Bombeiros socorrem vítimas de explosão no restaurante Jamile. Foto: Reprodução

Em nota, Henrique Fogaça lamentou o acidente e disse que “manifesta sua solidariedade integral às vítimas e a seus familiares, reafirmando que sua principal preocupação neste momento é o bem-estar de todos os envolvidos”.

O Jamile ocupa um prédio de três andares, reformado em 2015. A cozinha ficava no segundo piso, junto ao depósito e à área administrativa. O espaço era conhecido pelo projeto arquitetônico com tijolos à vista e grandes janelas, além de objetos decorativos trazidos pelos sócios de viagens internacionais.

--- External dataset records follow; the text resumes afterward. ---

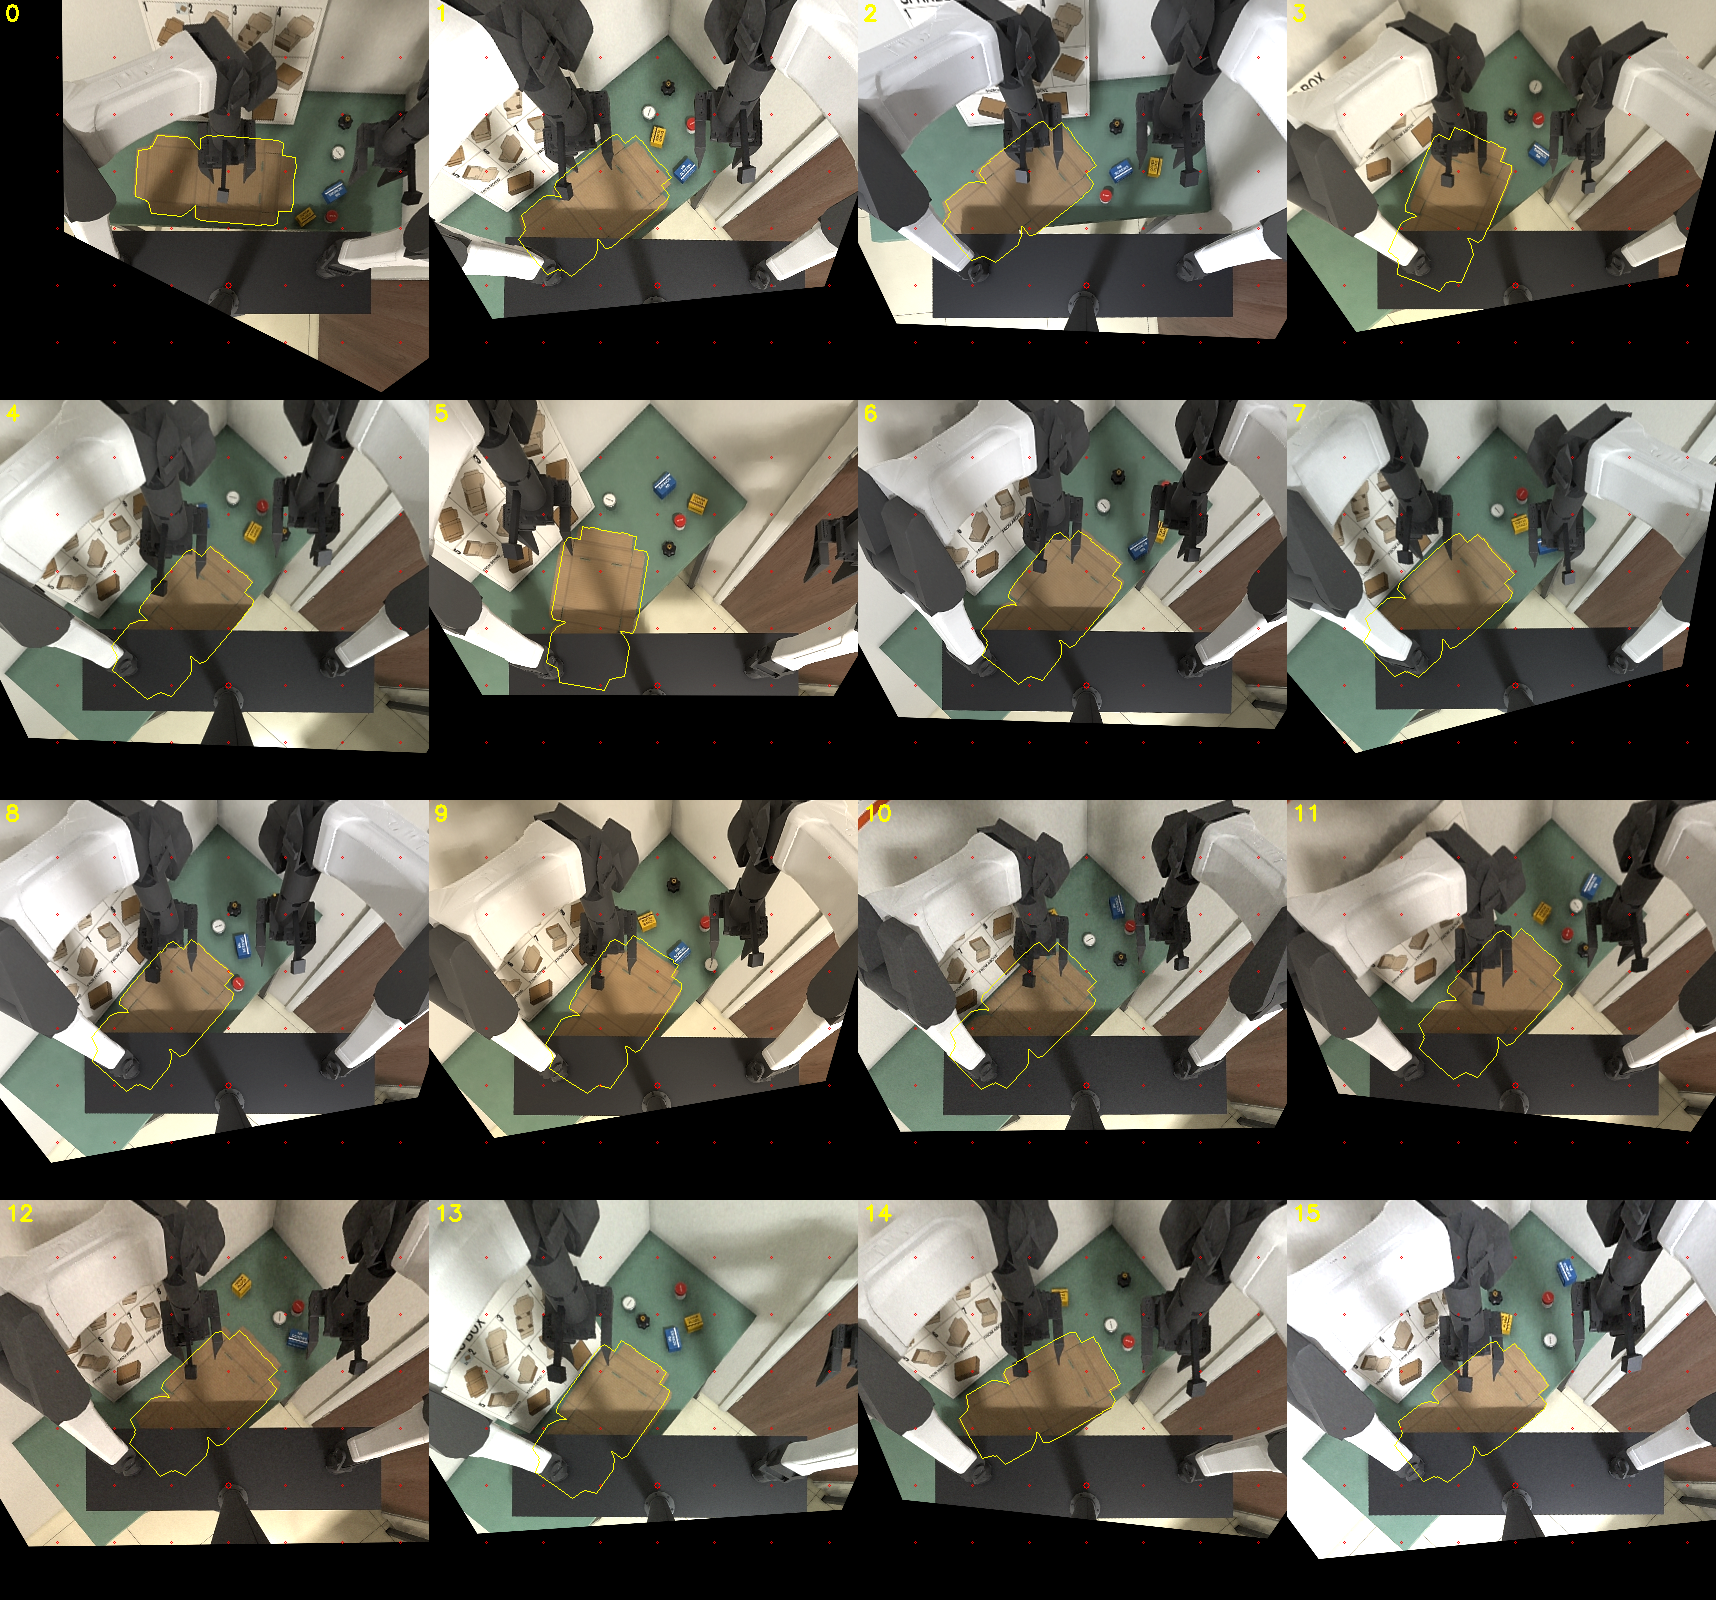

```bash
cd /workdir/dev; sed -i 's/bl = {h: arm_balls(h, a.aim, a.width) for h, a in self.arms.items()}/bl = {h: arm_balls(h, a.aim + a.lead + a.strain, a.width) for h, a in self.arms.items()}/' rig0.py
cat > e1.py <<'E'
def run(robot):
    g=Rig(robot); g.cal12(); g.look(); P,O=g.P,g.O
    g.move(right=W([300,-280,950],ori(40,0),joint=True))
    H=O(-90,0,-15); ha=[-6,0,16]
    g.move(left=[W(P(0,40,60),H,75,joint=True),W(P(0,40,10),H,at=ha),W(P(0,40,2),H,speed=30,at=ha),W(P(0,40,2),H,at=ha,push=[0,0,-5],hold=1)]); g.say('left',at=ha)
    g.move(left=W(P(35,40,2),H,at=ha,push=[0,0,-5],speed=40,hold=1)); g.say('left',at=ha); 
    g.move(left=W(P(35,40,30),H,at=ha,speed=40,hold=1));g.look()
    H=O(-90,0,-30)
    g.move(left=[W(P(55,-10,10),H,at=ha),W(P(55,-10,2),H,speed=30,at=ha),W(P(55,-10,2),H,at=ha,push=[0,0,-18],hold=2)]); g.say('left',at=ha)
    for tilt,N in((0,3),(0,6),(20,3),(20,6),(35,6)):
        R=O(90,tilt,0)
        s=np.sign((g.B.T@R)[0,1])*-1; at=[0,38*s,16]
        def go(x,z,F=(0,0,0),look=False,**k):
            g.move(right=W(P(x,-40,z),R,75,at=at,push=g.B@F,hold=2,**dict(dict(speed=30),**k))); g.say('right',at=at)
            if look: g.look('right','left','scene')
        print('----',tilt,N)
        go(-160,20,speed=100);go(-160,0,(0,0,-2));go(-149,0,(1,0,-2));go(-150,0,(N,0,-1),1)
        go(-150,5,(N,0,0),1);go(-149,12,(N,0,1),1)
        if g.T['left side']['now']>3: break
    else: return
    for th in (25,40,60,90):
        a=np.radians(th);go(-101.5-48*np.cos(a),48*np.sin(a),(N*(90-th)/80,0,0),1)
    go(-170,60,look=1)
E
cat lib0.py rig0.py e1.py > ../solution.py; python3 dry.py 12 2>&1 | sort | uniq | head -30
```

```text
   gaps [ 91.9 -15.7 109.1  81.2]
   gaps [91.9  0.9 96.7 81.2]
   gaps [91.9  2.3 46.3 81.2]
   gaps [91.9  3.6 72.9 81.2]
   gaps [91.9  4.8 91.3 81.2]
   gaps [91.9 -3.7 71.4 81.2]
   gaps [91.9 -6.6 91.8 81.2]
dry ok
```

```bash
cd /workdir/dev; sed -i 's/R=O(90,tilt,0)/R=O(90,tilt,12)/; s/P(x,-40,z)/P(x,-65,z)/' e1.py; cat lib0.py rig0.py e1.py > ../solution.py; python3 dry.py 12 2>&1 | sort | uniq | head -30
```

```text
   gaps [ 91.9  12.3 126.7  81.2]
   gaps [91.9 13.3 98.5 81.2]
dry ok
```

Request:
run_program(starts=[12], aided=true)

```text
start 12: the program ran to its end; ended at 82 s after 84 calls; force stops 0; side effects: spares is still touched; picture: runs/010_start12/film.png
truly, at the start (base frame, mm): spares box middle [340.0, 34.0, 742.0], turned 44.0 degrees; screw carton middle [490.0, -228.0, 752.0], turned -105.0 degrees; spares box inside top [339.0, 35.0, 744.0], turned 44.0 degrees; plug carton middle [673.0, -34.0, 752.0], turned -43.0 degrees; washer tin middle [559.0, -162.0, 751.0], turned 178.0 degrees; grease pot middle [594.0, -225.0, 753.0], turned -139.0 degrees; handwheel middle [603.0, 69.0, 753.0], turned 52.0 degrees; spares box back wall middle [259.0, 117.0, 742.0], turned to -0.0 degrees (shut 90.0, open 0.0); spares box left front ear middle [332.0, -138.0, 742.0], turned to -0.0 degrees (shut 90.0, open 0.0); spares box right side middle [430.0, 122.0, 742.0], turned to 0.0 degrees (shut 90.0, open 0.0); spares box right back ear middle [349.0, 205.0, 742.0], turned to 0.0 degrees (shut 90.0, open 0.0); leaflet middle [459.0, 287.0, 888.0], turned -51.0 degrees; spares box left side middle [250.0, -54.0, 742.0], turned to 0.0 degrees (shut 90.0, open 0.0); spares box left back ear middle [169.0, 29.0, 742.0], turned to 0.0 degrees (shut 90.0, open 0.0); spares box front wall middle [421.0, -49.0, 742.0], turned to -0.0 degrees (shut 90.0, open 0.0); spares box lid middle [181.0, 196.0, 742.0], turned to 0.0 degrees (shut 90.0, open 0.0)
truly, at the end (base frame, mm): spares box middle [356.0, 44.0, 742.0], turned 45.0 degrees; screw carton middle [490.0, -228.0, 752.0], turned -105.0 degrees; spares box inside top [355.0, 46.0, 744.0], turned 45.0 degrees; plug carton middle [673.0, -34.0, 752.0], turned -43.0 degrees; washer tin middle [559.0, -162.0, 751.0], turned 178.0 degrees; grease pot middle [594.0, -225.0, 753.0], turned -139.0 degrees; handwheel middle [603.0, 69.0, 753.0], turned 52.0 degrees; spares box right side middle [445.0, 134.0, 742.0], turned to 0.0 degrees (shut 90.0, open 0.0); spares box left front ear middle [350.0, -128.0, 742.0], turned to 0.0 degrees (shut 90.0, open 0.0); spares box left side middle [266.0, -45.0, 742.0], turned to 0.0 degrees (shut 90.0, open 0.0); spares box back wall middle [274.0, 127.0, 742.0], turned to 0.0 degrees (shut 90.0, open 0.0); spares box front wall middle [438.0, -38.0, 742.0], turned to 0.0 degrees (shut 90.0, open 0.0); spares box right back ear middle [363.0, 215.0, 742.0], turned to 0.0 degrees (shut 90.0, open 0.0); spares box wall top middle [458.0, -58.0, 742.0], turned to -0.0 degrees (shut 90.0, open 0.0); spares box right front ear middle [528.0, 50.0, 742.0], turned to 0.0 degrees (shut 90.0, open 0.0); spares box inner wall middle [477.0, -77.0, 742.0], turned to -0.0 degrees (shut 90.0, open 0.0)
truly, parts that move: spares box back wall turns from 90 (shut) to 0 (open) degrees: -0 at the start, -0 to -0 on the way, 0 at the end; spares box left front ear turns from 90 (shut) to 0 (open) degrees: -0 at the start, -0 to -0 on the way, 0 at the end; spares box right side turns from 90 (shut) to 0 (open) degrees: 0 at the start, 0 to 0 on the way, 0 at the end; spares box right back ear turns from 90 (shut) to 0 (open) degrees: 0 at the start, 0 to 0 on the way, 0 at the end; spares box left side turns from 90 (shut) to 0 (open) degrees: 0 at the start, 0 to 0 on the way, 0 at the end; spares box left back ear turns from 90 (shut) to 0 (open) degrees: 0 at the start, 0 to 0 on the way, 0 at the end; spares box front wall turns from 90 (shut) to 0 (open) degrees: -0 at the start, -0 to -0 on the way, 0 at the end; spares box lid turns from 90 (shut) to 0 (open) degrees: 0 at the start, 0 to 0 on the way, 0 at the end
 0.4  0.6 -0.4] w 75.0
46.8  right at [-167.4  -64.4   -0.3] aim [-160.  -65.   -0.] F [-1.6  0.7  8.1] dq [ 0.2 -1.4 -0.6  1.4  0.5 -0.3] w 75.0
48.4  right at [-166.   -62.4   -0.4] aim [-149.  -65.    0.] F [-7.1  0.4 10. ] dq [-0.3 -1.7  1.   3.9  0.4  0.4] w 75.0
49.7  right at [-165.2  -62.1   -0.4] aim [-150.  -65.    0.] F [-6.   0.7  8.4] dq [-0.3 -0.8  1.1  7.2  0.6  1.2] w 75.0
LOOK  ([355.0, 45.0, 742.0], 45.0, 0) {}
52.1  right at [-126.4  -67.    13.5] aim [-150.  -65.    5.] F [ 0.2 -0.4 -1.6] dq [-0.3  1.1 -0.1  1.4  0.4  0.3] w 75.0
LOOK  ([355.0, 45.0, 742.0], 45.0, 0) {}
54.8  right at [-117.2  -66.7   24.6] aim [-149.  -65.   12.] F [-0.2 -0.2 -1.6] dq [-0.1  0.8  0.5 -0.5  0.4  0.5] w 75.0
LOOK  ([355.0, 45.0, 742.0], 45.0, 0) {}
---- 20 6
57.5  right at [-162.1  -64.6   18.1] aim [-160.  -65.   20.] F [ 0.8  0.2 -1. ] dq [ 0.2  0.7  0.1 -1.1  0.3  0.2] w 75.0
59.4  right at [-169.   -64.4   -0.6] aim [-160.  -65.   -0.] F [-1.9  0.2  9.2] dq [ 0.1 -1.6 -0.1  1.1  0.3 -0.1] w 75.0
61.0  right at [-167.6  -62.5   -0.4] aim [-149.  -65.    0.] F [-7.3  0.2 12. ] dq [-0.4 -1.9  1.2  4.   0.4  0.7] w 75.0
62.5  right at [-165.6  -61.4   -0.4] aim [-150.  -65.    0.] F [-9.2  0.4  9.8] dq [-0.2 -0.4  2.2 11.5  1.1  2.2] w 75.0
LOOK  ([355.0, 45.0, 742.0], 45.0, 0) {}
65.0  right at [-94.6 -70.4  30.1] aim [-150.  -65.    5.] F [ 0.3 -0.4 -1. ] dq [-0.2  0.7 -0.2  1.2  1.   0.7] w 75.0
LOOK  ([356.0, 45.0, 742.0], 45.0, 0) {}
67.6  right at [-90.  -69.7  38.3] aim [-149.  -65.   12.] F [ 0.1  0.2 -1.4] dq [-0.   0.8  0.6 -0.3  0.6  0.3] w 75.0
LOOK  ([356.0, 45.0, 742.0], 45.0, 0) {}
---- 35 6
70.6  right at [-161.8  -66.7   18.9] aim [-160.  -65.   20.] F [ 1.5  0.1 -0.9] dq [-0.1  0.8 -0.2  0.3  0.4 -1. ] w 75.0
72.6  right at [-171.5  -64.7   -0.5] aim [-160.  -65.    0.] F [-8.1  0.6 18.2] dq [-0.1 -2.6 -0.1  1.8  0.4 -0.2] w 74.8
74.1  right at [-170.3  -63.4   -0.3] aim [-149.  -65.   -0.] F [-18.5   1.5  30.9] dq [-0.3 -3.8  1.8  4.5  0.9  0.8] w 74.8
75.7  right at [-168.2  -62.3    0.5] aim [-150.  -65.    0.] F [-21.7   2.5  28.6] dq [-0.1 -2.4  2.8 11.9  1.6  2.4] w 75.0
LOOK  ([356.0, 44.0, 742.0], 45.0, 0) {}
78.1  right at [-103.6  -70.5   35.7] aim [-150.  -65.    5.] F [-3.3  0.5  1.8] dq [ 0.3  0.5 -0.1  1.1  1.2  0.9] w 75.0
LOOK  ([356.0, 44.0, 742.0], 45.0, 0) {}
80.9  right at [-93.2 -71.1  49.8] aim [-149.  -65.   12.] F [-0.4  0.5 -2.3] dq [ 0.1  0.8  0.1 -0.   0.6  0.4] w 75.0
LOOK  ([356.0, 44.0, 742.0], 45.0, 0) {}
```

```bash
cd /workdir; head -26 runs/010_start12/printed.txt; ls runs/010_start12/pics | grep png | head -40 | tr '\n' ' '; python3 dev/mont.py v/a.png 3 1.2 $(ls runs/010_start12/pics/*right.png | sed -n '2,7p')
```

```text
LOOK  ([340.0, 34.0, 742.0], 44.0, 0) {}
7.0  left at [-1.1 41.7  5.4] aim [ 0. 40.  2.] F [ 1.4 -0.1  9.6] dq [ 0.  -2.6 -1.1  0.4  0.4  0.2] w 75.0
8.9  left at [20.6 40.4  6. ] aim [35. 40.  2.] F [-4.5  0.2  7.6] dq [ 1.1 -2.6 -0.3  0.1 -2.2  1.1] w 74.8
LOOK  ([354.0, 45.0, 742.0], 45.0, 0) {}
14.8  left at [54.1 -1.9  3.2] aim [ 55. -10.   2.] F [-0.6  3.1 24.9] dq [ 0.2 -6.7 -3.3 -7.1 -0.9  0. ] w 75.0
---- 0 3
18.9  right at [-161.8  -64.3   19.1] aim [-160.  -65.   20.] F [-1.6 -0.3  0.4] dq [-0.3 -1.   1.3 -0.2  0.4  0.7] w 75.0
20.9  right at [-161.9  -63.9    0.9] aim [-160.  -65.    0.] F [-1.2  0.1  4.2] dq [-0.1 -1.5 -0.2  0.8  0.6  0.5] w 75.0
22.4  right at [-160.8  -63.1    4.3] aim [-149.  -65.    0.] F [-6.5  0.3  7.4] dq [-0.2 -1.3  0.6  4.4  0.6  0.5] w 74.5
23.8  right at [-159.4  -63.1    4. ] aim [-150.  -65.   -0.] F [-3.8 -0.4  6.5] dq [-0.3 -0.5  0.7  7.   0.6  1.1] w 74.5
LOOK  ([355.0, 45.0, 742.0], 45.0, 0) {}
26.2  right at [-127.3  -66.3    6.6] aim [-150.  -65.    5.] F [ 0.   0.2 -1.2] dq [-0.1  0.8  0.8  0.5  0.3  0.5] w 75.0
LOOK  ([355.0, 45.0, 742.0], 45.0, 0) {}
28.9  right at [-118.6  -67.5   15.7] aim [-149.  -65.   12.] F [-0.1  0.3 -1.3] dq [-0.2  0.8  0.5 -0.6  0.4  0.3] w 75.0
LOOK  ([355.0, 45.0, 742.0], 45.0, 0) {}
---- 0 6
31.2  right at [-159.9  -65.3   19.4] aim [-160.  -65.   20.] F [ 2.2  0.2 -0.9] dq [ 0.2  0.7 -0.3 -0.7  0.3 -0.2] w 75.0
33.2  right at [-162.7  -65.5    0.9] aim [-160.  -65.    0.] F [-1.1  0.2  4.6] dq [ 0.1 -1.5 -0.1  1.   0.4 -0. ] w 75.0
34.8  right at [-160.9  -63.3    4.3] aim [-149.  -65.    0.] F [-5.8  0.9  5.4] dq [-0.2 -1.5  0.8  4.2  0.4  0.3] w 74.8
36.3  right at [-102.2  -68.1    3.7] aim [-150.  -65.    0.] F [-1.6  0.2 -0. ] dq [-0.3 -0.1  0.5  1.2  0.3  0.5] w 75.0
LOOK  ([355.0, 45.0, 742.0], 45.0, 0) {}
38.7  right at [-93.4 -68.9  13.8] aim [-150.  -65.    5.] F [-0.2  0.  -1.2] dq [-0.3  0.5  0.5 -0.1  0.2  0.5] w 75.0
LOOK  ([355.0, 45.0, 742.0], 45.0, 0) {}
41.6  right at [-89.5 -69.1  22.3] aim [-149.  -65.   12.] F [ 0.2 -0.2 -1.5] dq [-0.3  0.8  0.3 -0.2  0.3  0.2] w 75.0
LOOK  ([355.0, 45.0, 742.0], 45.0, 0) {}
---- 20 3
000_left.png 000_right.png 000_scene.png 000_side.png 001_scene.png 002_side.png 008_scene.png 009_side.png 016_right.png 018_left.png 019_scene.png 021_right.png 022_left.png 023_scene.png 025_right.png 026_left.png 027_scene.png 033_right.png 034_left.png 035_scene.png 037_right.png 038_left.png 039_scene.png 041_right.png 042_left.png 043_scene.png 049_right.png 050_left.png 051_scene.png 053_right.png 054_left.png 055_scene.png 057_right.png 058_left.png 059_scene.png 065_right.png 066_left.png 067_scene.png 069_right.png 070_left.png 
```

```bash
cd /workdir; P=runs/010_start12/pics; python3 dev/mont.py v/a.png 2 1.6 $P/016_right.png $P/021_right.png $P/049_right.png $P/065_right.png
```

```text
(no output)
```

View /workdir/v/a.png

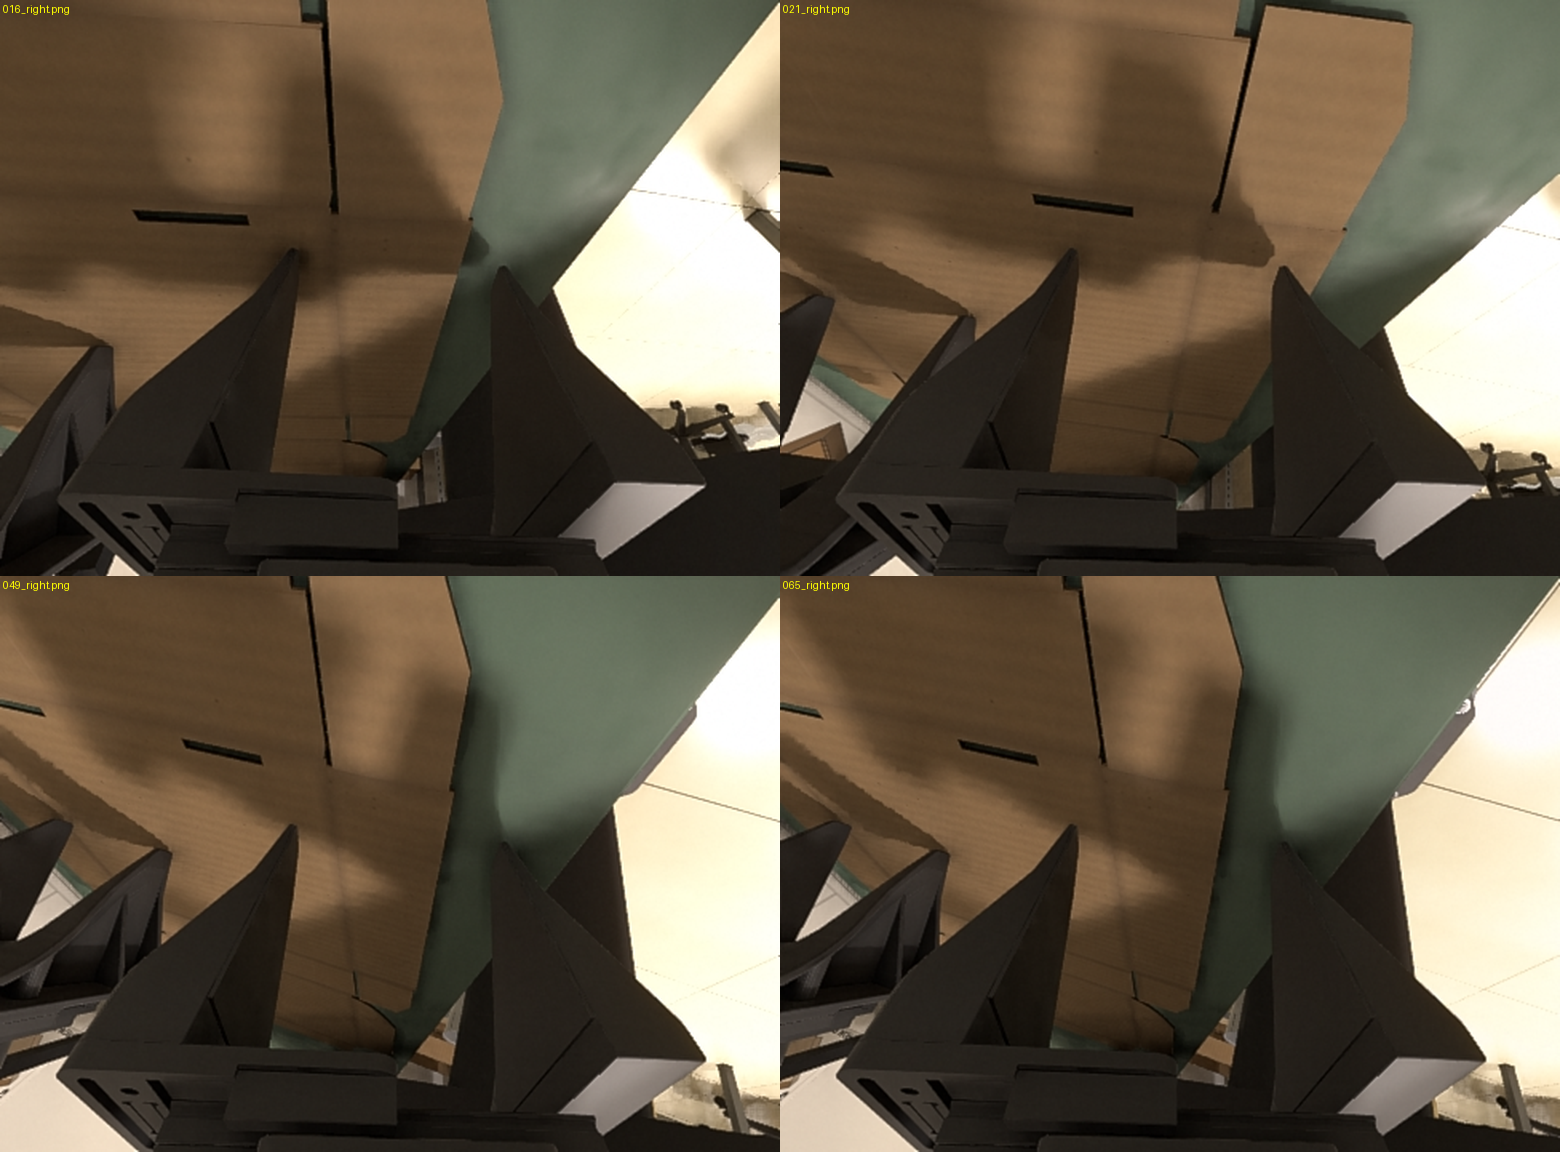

Inicialmente, os bombeiros suspeitaram que o desabamento poderia ter sido causado por explosão de gás, mas a hipótese foi descartada pelo capitão Maycon Cristo. “Não teve explosão nenhuma. O mezanino cedeu”.

Segundo ele, não houve vazamento de gás nem incêndio. Duas vítimas tiveram lesões nas costas e uma apresentou dificuldade para respirar, enquanto outras sofreram escoriações leves.